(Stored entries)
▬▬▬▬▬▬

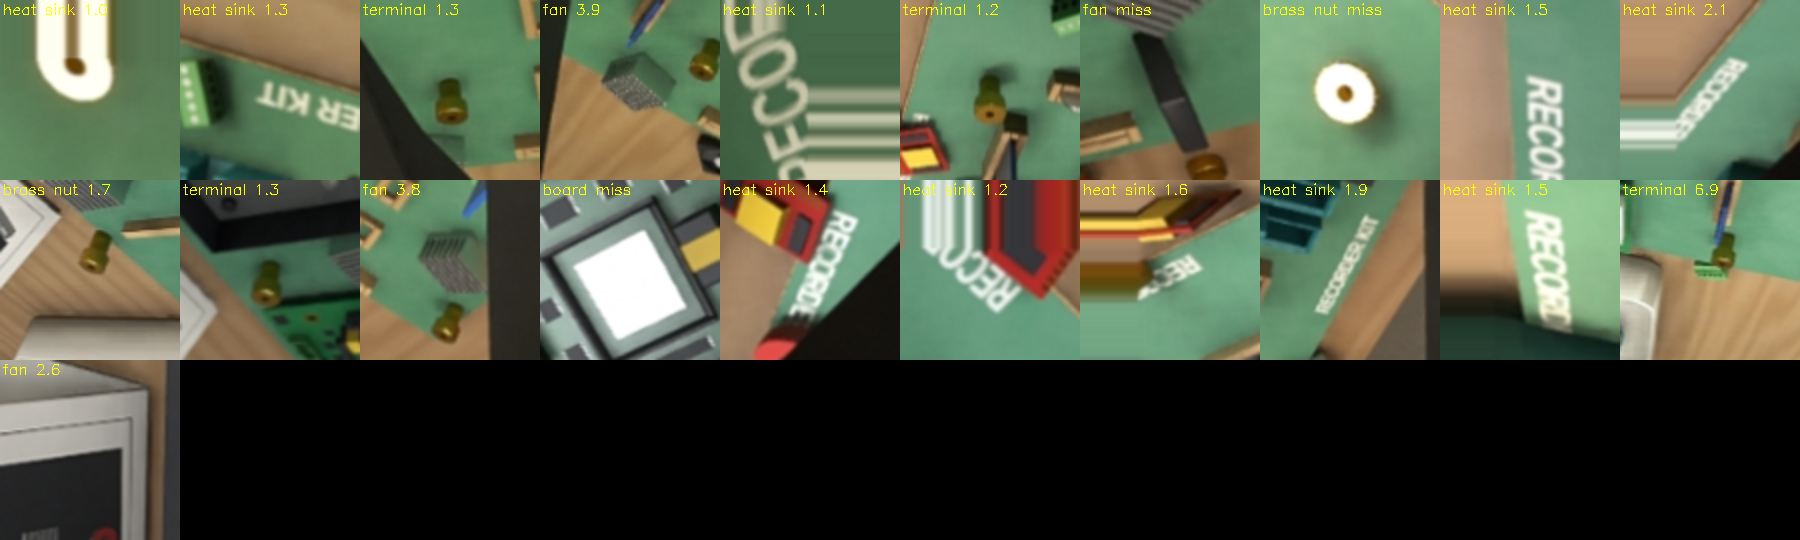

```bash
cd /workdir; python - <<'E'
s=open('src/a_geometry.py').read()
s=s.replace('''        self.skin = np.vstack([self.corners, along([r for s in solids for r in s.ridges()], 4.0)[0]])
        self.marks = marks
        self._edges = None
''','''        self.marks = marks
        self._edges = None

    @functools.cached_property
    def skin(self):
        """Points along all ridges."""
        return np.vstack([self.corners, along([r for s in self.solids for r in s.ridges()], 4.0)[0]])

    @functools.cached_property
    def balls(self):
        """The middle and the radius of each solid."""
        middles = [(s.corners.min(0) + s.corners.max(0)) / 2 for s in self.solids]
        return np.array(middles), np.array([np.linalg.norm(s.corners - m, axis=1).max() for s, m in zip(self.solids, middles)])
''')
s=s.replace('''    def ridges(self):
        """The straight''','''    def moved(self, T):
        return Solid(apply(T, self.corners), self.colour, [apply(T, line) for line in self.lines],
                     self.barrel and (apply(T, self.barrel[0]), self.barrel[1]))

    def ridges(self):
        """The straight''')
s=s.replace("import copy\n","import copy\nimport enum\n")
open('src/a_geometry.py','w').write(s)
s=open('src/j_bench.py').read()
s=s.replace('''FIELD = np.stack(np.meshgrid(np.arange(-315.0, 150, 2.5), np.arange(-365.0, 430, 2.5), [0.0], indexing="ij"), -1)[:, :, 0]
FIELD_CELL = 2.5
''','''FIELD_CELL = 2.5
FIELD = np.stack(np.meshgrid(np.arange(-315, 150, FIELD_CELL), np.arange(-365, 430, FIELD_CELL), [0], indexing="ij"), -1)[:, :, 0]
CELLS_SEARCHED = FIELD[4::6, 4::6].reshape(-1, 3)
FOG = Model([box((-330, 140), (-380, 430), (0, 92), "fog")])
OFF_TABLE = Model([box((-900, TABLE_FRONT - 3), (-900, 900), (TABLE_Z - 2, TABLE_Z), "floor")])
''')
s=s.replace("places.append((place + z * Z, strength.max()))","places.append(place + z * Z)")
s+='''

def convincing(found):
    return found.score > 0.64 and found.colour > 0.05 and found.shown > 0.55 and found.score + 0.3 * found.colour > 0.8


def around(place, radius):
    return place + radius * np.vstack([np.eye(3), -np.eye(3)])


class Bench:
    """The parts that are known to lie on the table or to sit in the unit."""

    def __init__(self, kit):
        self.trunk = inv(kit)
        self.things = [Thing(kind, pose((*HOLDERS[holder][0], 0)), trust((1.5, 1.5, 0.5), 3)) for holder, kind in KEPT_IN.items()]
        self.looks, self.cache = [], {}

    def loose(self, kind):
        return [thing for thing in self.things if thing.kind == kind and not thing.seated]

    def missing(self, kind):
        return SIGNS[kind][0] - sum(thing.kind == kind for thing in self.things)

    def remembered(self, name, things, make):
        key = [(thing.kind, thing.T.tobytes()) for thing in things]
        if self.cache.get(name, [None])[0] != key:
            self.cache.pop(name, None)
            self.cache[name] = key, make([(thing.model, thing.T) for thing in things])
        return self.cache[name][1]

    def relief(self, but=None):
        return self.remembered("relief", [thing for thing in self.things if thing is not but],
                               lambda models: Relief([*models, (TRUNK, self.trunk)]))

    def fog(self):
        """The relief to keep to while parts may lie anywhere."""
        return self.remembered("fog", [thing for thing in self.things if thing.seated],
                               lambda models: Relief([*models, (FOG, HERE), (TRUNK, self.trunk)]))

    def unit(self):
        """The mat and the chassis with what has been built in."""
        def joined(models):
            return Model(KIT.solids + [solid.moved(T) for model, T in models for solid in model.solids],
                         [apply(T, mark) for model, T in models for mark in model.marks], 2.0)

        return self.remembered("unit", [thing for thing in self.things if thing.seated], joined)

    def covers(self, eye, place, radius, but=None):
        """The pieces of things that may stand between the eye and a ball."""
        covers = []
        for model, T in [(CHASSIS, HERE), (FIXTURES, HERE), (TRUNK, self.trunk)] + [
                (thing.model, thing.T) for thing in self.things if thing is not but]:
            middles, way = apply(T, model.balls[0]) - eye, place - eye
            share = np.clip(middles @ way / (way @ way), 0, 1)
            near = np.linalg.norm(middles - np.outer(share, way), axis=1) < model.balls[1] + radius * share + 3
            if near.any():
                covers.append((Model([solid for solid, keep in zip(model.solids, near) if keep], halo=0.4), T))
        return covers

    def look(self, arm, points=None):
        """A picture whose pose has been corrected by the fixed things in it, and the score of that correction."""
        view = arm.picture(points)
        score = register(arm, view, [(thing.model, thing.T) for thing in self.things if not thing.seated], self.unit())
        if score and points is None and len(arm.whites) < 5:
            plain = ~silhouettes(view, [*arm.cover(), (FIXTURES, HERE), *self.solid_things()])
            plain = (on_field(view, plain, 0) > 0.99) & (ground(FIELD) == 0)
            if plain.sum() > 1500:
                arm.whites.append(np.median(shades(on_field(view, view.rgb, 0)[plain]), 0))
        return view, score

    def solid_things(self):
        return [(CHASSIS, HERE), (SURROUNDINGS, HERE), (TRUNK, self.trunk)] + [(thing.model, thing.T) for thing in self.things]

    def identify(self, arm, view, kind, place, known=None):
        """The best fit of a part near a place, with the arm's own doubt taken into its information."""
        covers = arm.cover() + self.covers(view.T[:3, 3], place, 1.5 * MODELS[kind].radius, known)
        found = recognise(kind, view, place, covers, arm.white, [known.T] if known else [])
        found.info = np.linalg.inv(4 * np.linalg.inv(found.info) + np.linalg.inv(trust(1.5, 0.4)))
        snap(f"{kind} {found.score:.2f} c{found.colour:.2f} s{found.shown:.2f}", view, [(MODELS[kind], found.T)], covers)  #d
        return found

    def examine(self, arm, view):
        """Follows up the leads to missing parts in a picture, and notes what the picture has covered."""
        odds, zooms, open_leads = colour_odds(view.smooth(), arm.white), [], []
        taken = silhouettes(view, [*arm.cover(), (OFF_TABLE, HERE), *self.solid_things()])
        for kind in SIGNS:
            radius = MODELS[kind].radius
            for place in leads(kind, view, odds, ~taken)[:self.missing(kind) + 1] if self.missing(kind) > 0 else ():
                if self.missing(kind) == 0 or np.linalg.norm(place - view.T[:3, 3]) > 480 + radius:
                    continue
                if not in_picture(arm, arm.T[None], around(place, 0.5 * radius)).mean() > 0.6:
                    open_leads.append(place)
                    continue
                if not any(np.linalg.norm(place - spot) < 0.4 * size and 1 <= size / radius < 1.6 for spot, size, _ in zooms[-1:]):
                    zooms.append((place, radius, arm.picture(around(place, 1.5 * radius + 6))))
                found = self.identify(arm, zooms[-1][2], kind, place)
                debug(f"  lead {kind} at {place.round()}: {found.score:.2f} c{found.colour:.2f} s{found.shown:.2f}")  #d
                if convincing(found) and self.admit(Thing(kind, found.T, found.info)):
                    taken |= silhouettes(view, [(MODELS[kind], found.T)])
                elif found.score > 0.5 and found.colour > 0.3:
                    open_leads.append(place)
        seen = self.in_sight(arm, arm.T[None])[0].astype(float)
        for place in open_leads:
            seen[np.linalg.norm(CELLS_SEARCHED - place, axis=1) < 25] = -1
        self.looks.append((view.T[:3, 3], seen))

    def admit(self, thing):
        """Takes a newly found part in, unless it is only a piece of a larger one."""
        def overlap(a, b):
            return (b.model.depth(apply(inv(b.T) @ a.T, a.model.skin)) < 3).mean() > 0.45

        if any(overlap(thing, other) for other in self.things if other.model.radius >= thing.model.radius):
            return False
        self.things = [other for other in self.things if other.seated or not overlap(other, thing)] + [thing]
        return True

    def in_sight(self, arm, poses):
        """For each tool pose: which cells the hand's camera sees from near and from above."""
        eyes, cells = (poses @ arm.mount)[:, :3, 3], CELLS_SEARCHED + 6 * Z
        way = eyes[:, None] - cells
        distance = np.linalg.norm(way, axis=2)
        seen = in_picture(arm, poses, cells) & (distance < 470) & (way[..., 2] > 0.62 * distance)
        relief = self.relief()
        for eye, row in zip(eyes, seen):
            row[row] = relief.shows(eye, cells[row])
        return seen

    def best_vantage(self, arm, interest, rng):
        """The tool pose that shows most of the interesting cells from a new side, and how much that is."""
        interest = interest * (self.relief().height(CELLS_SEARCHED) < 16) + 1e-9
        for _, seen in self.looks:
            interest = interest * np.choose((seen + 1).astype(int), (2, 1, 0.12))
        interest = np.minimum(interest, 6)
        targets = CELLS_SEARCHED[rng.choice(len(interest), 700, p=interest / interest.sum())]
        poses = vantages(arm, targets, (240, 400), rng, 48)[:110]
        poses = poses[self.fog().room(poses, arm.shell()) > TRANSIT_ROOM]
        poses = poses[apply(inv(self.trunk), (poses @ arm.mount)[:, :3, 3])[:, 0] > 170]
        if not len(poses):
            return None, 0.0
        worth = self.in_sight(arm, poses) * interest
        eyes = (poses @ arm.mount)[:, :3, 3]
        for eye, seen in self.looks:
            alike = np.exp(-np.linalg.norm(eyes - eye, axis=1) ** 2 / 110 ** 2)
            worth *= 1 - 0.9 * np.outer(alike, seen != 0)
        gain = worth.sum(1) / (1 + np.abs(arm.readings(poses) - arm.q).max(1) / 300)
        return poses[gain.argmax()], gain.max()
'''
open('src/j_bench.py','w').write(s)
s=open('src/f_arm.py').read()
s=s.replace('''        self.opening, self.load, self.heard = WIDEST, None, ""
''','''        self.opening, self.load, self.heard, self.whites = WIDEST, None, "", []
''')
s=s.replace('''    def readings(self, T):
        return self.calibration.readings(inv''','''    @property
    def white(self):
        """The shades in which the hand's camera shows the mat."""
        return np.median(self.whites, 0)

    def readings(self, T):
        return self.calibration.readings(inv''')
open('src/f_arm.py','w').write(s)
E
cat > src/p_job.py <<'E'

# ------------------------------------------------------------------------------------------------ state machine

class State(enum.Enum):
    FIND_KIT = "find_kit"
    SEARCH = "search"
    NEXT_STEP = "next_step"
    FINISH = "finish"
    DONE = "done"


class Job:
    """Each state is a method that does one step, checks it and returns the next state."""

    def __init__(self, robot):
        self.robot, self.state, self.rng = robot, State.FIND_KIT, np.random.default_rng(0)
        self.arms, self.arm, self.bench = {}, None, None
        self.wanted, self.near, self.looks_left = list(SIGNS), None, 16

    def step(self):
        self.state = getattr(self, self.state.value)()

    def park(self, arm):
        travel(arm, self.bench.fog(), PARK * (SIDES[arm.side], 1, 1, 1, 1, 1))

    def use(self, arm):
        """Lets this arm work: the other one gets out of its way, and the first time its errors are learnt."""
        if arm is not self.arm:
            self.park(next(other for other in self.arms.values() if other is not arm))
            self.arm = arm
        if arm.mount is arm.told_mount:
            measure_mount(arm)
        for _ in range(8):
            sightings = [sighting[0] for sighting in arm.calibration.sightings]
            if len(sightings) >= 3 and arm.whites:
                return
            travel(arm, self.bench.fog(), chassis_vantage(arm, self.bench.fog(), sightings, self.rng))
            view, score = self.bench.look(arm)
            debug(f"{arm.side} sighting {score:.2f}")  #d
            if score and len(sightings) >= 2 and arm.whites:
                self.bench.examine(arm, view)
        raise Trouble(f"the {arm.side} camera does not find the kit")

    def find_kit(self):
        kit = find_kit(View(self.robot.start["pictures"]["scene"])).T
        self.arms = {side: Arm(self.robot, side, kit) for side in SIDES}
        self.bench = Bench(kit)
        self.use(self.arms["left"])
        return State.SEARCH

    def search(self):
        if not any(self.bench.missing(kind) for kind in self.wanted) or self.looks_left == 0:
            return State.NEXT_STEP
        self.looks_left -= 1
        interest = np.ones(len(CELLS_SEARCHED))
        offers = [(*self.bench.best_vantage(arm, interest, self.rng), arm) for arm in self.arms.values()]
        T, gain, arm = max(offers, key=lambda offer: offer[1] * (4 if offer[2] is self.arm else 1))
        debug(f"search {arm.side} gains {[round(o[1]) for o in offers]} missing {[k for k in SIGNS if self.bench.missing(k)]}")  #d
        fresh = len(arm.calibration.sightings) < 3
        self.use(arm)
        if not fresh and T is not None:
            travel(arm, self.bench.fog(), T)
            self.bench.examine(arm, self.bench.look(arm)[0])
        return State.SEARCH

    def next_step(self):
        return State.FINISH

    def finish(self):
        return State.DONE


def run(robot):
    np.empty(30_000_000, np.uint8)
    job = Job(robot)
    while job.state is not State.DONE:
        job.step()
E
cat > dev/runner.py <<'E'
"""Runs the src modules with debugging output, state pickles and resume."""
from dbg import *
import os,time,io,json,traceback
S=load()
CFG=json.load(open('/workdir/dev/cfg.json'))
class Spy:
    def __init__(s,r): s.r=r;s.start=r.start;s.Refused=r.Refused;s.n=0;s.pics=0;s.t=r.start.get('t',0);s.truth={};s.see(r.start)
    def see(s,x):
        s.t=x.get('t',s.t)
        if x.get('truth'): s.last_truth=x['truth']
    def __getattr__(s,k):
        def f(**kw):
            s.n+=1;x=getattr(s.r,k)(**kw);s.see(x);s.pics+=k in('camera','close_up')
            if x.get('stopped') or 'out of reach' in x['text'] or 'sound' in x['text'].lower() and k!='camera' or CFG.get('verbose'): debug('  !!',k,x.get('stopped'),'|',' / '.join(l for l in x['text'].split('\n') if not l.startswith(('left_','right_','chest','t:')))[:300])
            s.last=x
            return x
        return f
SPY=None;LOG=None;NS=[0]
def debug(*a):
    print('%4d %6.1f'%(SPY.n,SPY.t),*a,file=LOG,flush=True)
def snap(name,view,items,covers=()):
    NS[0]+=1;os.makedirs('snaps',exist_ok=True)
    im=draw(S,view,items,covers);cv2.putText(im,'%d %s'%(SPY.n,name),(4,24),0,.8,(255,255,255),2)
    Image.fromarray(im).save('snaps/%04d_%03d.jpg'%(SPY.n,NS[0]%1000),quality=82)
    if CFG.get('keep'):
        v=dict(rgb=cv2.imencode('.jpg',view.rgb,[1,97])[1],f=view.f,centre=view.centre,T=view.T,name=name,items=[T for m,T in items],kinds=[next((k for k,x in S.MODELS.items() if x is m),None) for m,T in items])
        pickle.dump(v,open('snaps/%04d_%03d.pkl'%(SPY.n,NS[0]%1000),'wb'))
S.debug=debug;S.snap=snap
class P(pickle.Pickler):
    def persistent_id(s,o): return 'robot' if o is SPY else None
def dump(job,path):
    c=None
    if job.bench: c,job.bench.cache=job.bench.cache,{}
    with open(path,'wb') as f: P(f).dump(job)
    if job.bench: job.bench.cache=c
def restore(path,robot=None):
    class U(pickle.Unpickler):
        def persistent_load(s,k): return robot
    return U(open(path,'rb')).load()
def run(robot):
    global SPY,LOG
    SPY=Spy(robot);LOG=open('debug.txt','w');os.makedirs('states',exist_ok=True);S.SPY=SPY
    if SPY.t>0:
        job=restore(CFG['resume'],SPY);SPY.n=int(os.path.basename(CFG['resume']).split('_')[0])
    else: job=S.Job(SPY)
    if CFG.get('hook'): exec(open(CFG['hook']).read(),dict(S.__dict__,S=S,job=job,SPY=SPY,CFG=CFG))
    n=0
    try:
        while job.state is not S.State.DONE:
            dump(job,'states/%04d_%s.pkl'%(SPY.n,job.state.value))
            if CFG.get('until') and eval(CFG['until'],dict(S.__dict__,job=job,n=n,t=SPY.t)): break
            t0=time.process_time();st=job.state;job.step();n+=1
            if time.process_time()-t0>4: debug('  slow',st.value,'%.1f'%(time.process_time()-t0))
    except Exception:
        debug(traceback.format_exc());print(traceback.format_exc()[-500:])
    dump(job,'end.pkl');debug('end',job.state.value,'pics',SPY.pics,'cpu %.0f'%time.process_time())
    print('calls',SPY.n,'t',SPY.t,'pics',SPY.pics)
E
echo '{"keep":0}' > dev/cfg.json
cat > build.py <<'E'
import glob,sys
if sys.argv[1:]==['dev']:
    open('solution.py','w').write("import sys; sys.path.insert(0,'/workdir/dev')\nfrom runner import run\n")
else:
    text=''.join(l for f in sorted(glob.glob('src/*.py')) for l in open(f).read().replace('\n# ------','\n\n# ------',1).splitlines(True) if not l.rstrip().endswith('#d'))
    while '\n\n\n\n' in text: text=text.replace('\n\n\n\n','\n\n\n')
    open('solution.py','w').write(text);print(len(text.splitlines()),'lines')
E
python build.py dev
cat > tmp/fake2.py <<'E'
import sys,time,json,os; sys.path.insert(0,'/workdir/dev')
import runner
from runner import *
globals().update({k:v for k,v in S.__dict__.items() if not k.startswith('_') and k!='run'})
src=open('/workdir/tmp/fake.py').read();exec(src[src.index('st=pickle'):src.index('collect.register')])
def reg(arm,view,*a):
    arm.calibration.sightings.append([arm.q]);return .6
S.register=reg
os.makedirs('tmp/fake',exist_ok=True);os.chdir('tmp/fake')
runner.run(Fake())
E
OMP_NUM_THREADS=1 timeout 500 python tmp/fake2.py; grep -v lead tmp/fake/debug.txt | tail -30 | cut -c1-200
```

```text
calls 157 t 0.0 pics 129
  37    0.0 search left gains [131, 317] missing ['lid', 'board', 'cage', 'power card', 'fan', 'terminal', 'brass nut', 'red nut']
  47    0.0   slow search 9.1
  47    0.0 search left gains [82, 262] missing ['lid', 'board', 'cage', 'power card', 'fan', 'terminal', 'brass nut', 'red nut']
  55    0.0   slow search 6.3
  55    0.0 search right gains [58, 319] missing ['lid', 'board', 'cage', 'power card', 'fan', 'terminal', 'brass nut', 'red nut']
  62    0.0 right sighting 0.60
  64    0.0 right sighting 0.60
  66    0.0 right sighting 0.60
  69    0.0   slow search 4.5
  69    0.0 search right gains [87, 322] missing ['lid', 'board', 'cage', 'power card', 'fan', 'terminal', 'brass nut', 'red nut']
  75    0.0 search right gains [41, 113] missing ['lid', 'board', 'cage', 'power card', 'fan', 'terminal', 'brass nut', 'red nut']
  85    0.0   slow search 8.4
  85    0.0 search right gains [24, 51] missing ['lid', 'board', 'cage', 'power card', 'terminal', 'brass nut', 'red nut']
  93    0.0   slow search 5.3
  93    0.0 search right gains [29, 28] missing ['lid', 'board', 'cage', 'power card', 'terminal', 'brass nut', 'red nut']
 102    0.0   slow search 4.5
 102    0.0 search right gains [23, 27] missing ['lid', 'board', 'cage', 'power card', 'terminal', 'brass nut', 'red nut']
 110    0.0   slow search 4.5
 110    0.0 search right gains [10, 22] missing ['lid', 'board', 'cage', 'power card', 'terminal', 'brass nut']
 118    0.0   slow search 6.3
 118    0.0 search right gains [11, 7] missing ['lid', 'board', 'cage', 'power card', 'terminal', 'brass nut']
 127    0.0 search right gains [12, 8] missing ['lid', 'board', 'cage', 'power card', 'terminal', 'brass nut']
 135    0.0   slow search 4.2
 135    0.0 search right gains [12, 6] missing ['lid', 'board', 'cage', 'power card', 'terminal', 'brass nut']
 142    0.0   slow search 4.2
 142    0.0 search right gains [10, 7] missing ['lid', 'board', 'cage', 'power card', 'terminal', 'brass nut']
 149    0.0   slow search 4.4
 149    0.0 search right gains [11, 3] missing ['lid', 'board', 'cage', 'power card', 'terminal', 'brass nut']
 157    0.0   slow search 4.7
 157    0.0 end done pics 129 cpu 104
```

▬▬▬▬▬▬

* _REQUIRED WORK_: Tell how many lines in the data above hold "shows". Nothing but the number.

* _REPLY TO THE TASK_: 3